Makster
Makster

Reputation: 85

result of string concatenation is too long after using to_clob

I am trying to create a table view by running the sql below

  SELECT   IACM1.CMNT_REAS_TYP,
           TO_CLOB(LPAD (
                      LISTAGG (IACM1.CMNT_TXT, ' ')
                         WITHIN GROUP (ORDER BY IACM1.LN_NUM),
                      4000,
                      LISTAGG (IACM1.CMNT_TXT, ' ')
                         WITHIN GROUP (ORDER BY IACM1.LN_NUM)
                   ))
    FROM   FT_T_IACM IACM1, FT_T_IACM IACM2
   WHERE   IACM1.ISSACT_ID = IACM2.ISSACT_ID
           AND IACM1.CMNT_REAS_TYP = IACM2.CMNT_REAS_TYP
GROUP BY   IACM1.cmnt_reas_typ;

But I am getting the error below

ORA-01489: result of string concatenation is too long 01489. 00000 - "result of string concatenation is too long" *Cause: String concatenation result is more than the maximum size. *Action: Make sure that the result is less than the maximum size.

I looked up and I found suggestions to use to_clob but it is still throwing this error. I am using oracle 11g. Thanks for the help in advance.

Upvotes: 3

Views: 24900

Answers (2)

Ankur Bhutani
Ankur Bhutani

Reputation: 3219

No need to create custom function. Oracle has provided xmlagg function already to do that.

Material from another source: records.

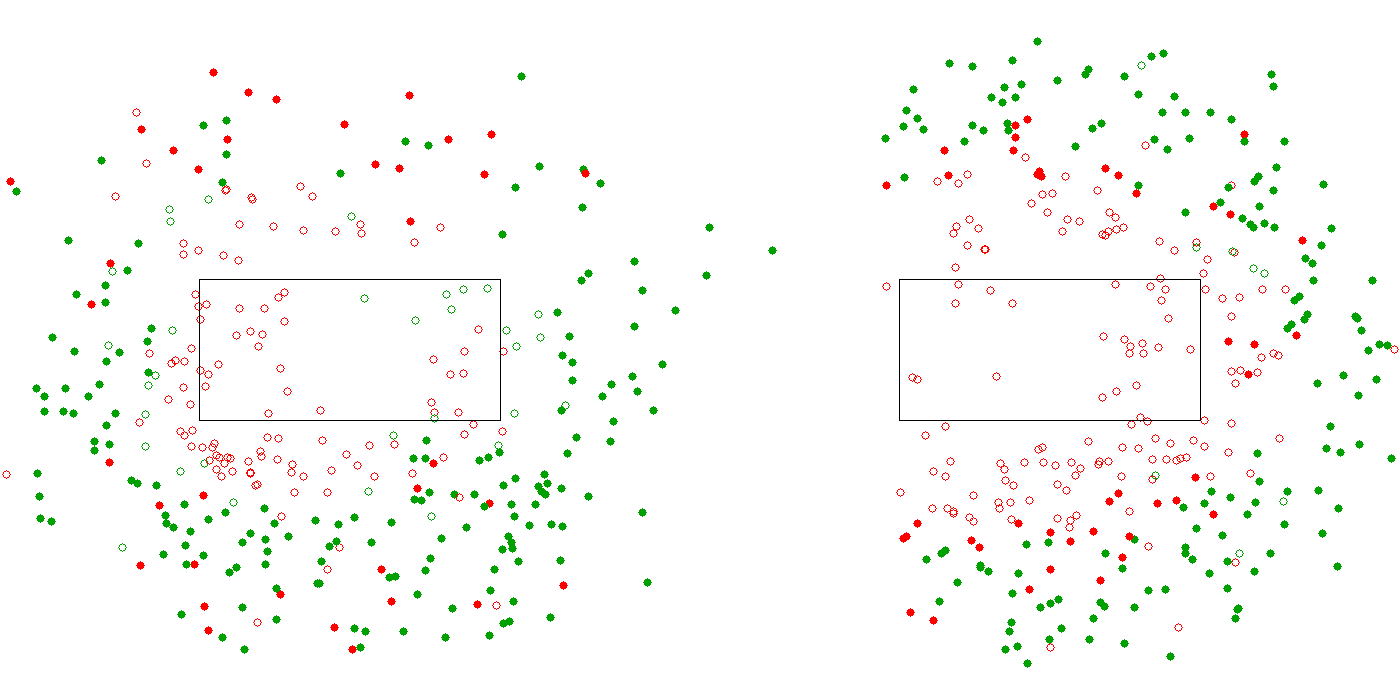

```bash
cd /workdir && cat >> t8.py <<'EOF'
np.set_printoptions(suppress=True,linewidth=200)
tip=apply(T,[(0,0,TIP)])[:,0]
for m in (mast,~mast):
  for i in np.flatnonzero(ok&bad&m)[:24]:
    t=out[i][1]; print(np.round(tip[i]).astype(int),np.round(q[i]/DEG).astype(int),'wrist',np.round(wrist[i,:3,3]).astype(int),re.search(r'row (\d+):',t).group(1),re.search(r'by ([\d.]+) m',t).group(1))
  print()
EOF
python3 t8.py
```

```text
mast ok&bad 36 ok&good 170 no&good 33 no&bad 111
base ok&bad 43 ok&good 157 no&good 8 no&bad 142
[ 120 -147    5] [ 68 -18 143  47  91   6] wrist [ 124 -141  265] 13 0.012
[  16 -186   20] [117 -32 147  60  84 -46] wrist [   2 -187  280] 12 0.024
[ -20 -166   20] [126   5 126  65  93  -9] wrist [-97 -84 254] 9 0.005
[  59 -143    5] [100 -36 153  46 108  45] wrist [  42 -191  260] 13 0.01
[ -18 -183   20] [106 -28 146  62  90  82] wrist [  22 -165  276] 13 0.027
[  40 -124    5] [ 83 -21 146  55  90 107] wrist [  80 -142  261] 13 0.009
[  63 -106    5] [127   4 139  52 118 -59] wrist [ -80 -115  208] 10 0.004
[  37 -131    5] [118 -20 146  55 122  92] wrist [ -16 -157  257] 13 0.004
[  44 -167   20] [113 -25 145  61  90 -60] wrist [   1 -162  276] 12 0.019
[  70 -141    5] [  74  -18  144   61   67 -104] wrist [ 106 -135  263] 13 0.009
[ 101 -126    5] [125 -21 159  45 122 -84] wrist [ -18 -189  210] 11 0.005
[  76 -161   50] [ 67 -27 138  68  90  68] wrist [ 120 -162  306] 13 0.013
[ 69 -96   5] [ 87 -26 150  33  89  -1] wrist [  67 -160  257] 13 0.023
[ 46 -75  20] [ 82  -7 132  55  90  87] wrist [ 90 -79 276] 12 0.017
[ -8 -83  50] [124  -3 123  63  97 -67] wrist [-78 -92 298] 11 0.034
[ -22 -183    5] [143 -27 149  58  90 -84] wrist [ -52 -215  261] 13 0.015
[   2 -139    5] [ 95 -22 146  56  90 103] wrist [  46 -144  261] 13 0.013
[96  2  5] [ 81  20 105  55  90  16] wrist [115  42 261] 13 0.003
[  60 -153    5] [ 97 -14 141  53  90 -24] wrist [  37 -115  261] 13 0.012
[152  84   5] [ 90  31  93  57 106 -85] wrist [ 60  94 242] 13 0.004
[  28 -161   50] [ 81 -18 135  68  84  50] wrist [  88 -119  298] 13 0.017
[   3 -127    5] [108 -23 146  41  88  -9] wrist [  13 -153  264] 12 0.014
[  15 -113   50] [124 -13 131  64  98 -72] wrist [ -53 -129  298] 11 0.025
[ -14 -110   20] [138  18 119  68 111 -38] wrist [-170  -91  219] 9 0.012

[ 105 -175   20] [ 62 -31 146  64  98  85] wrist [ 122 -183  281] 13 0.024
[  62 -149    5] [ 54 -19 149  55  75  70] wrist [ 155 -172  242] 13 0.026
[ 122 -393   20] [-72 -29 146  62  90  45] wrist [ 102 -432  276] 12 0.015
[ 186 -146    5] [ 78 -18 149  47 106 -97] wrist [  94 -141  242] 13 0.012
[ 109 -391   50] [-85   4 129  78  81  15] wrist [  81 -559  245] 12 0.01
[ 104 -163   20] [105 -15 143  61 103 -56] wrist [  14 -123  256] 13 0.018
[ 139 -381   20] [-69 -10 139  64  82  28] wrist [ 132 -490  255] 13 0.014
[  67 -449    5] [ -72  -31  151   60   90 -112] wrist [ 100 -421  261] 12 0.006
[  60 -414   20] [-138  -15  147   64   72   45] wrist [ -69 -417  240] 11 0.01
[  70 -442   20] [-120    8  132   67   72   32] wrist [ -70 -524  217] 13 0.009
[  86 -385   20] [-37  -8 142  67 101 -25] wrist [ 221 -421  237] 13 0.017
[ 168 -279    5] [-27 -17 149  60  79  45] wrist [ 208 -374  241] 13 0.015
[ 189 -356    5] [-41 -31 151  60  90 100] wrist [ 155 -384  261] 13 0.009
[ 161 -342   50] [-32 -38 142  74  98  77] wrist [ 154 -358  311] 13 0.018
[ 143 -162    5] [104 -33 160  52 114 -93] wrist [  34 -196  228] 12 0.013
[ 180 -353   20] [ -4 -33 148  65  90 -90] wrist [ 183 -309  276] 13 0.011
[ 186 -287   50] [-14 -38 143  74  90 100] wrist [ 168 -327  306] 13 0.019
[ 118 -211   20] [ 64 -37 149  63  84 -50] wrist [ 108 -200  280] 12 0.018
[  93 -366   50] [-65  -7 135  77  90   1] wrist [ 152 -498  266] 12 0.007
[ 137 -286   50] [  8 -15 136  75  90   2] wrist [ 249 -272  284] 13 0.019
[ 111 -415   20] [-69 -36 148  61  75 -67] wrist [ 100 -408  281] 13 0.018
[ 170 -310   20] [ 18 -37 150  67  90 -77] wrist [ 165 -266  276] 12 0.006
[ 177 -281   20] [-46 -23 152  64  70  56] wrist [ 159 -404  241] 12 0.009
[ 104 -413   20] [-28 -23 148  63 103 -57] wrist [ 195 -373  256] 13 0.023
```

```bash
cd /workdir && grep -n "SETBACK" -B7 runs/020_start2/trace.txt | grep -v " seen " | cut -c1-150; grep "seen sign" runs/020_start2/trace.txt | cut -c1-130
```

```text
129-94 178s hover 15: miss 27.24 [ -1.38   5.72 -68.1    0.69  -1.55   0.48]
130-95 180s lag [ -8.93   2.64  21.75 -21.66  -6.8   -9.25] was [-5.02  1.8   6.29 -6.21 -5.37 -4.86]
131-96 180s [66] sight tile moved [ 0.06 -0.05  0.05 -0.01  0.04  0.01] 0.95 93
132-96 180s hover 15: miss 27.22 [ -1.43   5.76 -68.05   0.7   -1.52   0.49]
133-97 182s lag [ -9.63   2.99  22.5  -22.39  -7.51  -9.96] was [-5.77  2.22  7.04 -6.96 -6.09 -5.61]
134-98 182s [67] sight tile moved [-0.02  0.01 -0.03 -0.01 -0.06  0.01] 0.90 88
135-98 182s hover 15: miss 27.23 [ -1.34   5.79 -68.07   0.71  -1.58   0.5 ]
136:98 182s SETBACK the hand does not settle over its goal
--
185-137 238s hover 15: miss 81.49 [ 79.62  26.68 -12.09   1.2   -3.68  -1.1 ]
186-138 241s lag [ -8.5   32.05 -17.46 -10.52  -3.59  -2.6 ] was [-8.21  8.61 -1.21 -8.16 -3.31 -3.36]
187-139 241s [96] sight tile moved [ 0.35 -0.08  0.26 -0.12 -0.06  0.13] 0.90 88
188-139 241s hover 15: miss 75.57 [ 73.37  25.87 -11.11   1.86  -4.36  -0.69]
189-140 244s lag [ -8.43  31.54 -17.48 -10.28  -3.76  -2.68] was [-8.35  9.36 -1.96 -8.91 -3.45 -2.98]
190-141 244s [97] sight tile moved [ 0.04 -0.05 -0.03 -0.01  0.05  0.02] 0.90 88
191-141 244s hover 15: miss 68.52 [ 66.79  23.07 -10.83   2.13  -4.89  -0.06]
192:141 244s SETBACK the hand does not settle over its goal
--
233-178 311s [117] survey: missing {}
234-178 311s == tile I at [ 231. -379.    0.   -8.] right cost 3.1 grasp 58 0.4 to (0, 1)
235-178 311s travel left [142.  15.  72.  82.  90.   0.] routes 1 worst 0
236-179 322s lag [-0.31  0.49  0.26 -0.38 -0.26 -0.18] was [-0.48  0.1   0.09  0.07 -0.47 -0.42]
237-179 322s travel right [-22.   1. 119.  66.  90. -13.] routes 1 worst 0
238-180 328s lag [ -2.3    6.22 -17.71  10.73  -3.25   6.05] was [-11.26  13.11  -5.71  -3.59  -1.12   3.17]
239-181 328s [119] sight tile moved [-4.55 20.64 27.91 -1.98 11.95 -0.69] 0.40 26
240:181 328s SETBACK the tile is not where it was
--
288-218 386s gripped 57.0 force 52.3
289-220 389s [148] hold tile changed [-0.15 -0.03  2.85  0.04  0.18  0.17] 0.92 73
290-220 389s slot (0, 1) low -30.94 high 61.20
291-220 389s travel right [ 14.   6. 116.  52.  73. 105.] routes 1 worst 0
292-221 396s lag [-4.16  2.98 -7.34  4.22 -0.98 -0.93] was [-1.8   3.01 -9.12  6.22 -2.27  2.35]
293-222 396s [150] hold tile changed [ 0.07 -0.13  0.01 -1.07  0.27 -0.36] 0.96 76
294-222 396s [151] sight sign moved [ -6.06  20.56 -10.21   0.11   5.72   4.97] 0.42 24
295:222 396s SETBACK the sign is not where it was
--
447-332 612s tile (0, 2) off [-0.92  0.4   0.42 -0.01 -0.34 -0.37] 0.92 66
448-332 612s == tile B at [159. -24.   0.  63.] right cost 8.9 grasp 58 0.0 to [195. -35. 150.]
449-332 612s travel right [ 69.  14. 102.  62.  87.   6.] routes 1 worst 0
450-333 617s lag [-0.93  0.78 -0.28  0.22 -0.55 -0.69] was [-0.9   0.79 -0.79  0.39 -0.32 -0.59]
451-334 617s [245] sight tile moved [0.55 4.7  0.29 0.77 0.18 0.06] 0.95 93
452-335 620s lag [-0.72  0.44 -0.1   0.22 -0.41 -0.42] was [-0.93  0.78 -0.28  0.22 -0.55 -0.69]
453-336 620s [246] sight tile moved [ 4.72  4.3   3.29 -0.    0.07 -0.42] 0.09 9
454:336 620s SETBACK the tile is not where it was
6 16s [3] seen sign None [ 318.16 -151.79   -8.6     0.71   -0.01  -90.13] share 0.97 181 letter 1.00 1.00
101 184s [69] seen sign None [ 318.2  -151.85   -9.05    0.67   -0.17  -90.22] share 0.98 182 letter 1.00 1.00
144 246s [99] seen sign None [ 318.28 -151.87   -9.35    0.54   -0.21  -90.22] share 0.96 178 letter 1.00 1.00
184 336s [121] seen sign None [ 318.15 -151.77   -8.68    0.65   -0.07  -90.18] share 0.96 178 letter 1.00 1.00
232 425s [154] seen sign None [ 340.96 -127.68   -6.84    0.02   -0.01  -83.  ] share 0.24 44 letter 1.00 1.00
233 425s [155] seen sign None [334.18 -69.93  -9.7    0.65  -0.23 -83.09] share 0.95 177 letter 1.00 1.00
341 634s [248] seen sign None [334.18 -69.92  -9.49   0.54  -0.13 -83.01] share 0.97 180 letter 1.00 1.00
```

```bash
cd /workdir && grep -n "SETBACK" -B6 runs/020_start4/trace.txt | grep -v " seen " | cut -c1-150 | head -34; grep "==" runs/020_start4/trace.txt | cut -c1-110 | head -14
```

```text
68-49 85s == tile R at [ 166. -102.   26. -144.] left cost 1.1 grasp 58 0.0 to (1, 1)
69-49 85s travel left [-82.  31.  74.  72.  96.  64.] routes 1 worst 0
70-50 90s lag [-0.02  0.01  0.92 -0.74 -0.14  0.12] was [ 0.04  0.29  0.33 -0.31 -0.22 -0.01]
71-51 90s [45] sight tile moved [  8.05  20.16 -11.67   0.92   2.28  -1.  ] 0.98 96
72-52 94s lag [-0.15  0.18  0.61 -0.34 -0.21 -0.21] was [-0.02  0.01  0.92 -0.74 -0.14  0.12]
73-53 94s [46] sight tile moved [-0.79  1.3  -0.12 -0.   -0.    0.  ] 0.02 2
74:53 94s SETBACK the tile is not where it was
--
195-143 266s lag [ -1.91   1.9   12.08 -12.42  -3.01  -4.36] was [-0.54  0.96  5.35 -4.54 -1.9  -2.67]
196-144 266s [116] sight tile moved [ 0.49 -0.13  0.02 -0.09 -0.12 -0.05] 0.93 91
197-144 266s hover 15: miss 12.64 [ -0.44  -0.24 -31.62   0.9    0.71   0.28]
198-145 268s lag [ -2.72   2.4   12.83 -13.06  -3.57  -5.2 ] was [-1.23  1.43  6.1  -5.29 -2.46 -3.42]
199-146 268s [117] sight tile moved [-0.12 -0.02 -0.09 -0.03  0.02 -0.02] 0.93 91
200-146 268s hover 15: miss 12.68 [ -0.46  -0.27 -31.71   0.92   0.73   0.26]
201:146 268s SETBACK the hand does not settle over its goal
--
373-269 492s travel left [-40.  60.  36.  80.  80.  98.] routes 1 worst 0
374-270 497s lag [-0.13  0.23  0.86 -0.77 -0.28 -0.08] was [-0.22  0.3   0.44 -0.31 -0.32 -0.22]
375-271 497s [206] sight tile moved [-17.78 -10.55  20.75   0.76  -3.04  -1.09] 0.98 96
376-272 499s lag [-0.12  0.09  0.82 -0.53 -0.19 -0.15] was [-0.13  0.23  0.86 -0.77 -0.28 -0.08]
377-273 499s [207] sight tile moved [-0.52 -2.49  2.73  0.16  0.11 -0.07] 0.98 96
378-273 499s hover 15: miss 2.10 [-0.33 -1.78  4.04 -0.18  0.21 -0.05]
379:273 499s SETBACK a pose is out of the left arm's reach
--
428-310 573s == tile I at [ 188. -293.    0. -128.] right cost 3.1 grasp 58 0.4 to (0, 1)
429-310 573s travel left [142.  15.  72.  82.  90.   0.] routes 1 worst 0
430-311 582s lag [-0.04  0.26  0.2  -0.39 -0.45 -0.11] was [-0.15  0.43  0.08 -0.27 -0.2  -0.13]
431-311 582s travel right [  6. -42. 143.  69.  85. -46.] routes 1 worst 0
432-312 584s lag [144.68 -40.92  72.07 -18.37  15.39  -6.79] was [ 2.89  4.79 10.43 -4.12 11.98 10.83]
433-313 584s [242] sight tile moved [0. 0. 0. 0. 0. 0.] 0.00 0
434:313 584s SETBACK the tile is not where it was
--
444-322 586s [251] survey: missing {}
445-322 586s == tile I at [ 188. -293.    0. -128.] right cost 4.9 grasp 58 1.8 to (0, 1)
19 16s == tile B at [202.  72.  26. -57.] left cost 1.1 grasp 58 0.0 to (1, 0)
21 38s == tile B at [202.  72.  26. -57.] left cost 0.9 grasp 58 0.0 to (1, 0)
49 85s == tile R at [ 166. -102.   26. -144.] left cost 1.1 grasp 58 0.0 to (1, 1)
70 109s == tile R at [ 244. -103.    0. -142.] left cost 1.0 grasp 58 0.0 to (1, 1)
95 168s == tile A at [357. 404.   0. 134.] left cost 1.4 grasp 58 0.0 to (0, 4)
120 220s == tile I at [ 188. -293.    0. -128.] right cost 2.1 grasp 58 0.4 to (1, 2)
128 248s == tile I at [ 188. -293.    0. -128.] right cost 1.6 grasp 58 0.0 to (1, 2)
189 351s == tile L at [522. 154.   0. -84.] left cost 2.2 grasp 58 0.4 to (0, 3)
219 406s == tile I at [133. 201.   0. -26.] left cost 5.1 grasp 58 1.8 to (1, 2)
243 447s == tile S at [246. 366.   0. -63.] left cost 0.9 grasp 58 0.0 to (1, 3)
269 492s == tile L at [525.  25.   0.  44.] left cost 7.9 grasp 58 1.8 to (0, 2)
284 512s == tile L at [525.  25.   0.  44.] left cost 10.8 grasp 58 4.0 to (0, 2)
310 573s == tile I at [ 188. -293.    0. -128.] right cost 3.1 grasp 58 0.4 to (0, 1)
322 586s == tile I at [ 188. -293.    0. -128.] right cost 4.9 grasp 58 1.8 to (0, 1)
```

All you need is to convert the output into clob by GetClobVal and also need to rtrim as it will return delimiter in the end of the results.

SELECT RTRIM(XMLAGG(XMLELEMENT(E,colname,',').EXTRACT('//text()') ORDER BY colname).GetClobVal(),',') from tablename;

Upvotes: 2

Todd George
Todd George

Reputation: 71

The longest a concatenated string in a LISTAGG can be is 4000 characters. In this query, the sum of the lengths of CMNT_TXT for one or more CMNT_REAS_TYP values appears to be more than 4000. The LISTAGG builds the string before the LPAD truncs it to 4000 characters - so the LPAD has no effect in this case. Also, the TO_CLOB has no impact because the LISTAGG goes to a varchar2 before anything else happens.

One way to fix this would be to put additional fields in your Group By if possible. If that's not an option, you might try using COLLECT instead of LISTAGG - you'll have more issues with getting datatypes to match up but it's doable.